You should interview me. I'm interesting.

the most hated man on K5...

this is actually a good idea (1.61 / 13) (#3)
by Jason the Mathematical Solo Guitarist on Mon Dec 20, 2004 at 03:18:14 AM EST

i'm mostly curious who the primary typ eof person chosen would be. losers like tweetsy? faggots like kitten? trolls like tex? crapflooders like rmg?

actually, i'd like to ask tweetsy a few questions, starting with "why are you such a cunt"...

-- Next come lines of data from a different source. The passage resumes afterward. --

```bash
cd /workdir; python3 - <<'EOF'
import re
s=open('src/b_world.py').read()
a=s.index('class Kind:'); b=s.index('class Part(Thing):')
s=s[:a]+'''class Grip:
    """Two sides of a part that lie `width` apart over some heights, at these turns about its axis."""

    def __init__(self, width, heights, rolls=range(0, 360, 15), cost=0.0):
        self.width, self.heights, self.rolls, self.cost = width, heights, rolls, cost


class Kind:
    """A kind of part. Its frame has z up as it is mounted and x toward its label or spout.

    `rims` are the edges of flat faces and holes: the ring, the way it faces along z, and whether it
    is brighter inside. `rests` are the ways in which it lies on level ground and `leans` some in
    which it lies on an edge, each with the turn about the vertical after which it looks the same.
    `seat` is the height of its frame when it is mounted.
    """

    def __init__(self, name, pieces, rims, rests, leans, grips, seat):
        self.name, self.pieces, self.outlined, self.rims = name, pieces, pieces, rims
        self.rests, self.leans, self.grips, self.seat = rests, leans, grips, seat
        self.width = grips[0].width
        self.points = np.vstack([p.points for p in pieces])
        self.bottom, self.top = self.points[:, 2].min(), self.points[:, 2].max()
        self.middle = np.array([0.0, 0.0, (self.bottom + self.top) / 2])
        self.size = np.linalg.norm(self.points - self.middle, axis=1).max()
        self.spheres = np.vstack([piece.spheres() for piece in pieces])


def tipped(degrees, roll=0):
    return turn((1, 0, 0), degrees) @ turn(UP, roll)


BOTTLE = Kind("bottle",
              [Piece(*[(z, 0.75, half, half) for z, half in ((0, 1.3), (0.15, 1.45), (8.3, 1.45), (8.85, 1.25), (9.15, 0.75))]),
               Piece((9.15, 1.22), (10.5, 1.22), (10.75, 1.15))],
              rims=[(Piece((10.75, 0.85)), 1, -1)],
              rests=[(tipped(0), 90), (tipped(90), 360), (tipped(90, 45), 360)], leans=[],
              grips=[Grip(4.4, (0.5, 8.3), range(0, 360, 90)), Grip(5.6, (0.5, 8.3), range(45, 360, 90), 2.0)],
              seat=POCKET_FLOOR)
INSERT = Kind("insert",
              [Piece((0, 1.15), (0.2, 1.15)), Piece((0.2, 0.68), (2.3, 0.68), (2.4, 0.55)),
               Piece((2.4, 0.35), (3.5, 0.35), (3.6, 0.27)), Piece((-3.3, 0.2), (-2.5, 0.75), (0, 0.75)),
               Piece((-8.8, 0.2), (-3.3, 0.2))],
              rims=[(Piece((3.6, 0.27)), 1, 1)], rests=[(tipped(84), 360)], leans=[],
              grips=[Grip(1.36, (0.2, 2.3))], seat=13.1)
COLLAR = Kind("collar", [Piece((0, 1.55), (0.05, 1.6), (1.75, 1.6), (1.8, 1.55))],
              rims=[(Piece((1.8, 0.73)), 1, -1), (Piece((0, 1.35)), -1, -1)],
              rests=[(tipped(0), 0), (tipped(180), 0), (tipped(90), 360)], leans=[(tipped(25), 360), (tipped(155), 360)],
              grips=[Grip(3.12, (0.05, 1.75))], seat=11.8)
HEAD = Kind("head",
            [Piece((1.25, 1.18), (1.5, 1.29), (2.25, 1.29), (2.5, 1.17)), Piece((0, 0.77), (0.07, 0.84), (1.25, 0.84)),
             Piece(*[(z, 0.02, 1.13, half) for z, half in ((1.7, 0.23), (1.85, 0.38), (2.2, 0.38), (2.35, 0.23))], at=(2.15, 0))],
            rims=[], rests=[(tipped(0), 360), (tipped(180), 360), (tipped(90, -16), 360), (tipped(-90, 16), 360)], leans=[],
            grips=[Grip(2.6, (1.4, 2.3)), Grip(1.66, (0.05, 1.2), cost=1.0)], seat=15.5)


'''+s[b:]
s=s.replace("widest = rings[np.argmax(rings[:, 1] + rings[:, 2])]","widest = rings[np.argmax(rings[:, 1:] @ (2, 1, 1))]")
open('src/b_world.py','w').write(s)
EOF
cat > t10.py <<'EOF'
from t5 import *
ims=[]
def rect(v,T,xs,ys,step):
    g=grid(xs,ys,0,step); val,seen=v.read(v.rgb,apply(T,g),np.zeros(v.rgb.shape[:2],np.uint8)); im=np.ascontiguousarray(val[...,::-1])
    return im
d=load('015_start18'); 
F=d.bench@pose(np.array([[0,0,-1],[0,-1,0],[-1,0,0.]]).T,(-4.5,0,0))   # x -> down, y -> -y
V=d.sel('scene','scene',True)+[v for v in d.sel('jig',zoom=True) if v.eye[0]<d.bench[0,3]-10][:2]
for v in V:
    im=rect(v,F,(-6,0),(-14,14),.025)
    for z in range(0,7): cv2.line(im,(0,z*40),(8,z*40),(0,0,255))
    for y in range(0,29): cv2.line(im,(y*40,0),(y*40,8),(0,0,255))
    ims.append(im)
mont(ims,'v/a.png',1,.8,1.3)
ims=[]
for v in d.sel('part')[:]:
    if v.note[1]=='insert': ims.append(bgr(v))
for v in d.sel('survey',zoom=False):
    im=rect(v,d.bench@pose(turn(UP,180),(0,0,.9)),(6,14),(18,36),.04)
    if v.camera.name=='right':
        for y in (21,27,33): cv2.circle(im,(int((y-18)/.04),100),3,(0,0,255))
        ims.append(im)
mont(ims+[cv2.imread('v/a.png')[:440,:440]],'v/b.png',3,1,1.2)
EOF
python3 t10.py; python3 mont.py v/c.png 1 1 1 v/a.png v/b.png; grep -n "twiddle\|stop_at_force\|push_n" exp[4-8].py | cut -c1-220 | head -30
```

In a math sense this sig is just applied group theory: what we are talking about is the decomposition of the direct product of 2 irreducible representations of the rotation group into a direct sum of irreducible representations

My name is Kasreyn, and I approve of this ad. (3.00 / 2) (#4)
by Kasreyn on Mon Dec 20, 2004 at 03:26:47 AM EST

and of the concept as well. Let's do it.


"Extenuating circumstance to be mentioned on Judgement Day:
We never asked to be born in the first place."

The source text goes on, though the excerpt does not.